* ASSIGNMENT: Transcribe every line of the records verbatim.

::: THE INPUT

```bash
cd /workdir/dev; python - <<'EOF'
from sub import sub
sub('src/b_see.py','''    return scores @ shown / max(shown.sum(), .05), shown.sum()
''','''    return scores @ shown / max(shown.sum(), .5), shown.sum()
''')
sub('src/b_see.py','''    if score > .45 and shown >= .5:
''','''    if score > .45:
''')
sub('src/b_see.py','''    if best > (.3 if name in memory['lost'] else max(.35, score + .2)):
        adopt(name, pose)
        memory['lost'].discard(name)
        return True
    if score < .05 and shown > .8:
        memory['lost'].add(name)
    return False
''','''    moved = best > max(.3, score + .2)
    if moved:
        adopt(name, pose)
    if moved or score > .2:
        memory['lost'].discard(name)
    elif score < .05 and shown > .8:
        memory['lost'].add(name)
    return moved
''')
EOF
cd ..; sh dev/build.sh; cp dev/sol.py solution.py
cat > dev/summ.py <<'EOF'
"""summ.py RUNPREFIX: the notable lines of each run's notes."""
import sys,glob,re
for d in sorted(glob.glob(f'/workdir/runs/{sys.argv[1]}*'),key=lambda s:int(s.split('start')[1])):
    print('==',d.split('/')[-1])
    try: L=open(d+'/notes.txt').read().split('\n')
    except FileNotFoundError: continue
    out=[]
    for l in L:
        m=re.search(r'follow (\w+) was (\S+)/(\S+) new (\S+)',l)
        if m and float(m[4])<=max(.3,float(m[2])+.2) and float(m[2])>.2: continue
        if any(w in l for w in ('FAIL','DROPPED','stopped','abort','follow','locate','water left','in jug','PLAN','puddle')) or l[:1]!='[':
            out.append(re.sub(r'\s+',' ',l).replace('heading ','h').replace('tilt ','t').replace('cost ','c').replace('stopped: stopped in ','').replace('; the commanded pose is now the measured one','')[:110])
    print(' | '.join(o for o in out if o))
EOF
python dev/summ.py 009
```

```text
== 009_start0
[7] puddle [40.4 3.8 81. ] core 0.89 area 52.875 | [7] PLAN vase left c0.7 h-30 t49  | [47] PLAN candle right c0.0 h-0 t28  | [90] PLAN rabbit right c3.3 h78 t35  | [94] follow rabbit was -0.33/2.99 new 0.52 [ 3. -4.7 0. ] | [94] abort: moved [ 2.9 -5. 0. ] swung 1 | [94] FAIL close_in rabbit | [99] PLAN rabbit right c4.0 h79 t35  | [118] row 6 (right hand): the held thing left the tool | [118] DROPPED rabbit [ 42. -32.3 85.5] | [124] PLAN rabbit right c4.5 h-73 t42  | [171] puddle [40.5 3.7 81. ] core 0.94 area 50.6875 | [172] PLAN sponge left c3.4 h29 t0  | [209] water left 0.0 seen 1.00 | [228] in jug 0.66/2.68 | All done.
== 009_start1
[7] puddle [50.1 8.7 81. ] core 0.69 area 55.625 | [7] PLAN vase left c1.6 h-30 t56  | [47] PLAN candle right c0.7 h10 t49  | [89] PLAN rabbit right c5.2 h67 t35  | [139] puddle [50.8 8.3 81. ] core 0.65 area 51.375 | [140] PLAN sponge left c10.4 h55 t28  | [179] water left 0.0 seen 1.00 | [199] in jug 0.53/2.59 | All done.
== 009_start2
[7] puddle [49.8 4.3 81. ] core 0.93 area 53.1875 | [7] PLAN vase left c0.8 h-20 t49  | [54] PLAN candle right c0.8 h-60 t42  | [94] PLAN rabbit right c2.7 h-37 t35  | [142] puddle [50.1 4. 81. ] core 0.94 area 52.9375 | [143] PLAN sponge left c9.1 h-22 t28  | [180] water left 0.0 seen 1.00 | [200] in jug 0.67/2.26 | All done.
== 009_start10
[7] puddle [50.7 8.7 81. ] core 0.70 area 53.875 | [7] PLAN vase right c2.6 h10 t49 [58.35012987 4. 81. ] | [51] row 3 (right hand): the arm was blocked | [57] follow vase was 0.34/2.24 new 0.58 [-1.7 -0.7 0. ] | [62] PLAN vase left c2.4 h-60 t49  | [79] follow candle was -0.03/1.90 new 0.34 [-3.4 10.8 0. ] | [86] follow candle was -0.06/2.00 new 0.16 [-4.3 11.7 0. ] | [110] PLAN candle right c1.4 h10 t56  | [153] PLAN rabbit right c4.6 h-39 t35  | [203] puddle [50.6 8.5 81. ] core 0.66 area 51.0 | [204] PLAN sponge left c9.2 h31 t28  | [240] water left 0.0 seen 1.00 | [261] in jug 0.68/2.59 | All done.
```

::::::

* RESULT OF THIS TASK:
```bash
cd /workdir/dev; python - <<'EOF'
from sub import sub
sub('src/b_see.py','''    return scores @ shown / max(shown.sum(), .05), shown.sum()
''','''    return scores @ shown / max(shown.sum(), .5), shown.sum()
''')
sub('src/b_see.py','''    if score > .45 and shown >= .5:
''','''    if score > .45:
''')
sub('src/b_see.py','''    if best > (.3 if name in memory['lost'] else max(.35, score + .2)):
        adopt(name, pose)
        memory['lost'].discard(name)
        return True
    if score < .05 and shown > .8:
        memory['lost'].add(name)
    return False
''','''    moved = best > max(.3, score + .2)
    if moved:
        adopt(name, pose)
    if moved or score > .2:
        memory['lost'].discard(name)
    elif score < .05 and shown > .8:
        memory['lost'].add(name)
    return moved
''')
EOF
cd ..; sh dev/build.sh; cp dev/sol.py solution.py
cat > dev/summ.py <<'EOF'
"""summ.py RUNPREFIX: the notable lines of each run's notes."""
import sys,glob,re
for d in sorted(glob.glob(f'/workdir/runs/{sys.argv[1]}*'),key=lambda s:int(s.split('start')[1])):
    print('==',d.split('/')[-1])
    try: L=open(d+'/notes.txt').read().split('\n')
    except FileNotFoundError: continue
    out=[]
    for l in L:
        m=re.search(r'follow (\w+) was (\S+)/(\S+) new (\S+)',l)
        if m and float(m[4])<=max(.3,float(m[2])+.2) and float(m[2])>.2: continue
        if any(w in l for w in ('FAIL','DROPPED','stopped','abort','follow','locate','water left','in jug','PLAN','puddle')) or l[:1]!='[':
            out.append(re.sub(r'\s+',' ',l).replace('heading ','h').replace('tilt ','t').replace('cost ','c').replace('stopped: stopped in ','').replace('; the commanded pose is now the measured one','')[:110])
    print(' | '.join(o for o in out if o))
EOF
python dev/summ.py 009
```

```text
== 009_start0
[7] puddle [40.4 3.8 81. ] core 0.89 area 52.875 | [7] PLAN vase left c0.7 h-30 t49  | [47] PLAN candle right c0.0 h-0 t28  | [90] PLAN rabbit right c3.3 h78 t35  | [94] follow rabbit was -0.33/2.99 new 0.52 [ 3. -4.7 0. ] | [94] abort: moved [ 2.9 -5. 0. ] swung 1 | [94] FAIL close_in rabbit | [99] PLAN rabbit right c4.0 h79 t35  | [118] row 6 (right hand): the held thing left the tool | [118] DROPPED rabbit [ 42. -32.3 85.5] | [124] PLAN rabbit right c4.5 h-73 t42  | [171] puddle [40.5 3.7 81. ] core 0.94 area 50.6875 | [172] PLAN sponge left c3.4 h29 t0  | [209] water left 0.0 seen 1.00 | [228] in jug 0.66/2.68 | All done.
== 009_start1
[7] puddle [50.1 8.7 81. ] core 0.69 area 55.625 | [7] PLAN vase left c1.6 h-30 t56  | [47] PLAN candle right c0.7 h10 t49  | [89] PLAN rabbit right c5.2 h67 t35  | [139] puddle [50.8 8.3 81. ] core 0.65 area 51.375 | [140] PLAN sponge left c10.4 h55 t28  | [179] water left 0.0 seen 1.00 | [199] in jug 0.53/2.59 | All done.
== 009_start2
[7] puddle [49.8 4.3 81. ] core 0.93 area 53.1875 | [7] PLAN vase left c0.8 h-20 t49  | [54] PLAN candle right c0.8 h-60 t42  | [94] PLAN rabbit right c2.7 h-37 t35  | [142] puddle [50.1 4. 81. ] core 0.94 area 52.9375 | [143] PLAN sponge left c9.1 h-22 t28  | [180] water left 0.0 seen 1.00 | [200] in jug 0.67/2.26 | All done.
== 009_start10
[7] puddle [50.7 8.7 81. ] core 0.70 area 53.875 | [7] PLAN vase right c2.6 h10 t49 [58.35012987 4. 81. ] | [51] row 3 (right hand): the arm was blocked | [57] follow vase was 0.34/2.24 new 0.58 [-1.7 -0.7 0. ] | [62] PLAN vase left c2.4 h-60 t49  | [79] follow candle was -0.03/1.90 new 0.34 [-3.4 10.8 0. ] | [86] follow candle was -0.06/2.00 new 0.16 [-4.3 11.7 0. ] | [110] PLAN candle right c1.4 h10 t56  | [153] PLAN rabbit right c4.6 h-39 t35  | [203] puddle [50.6 8.5 81. ] core 0.66 area 51.0 | [204] PLAN sponge left c9.2 h31 t28  | [240] water left 0.0 seen 1.00 | [261] in jug 0.68/2.59 | All done.
```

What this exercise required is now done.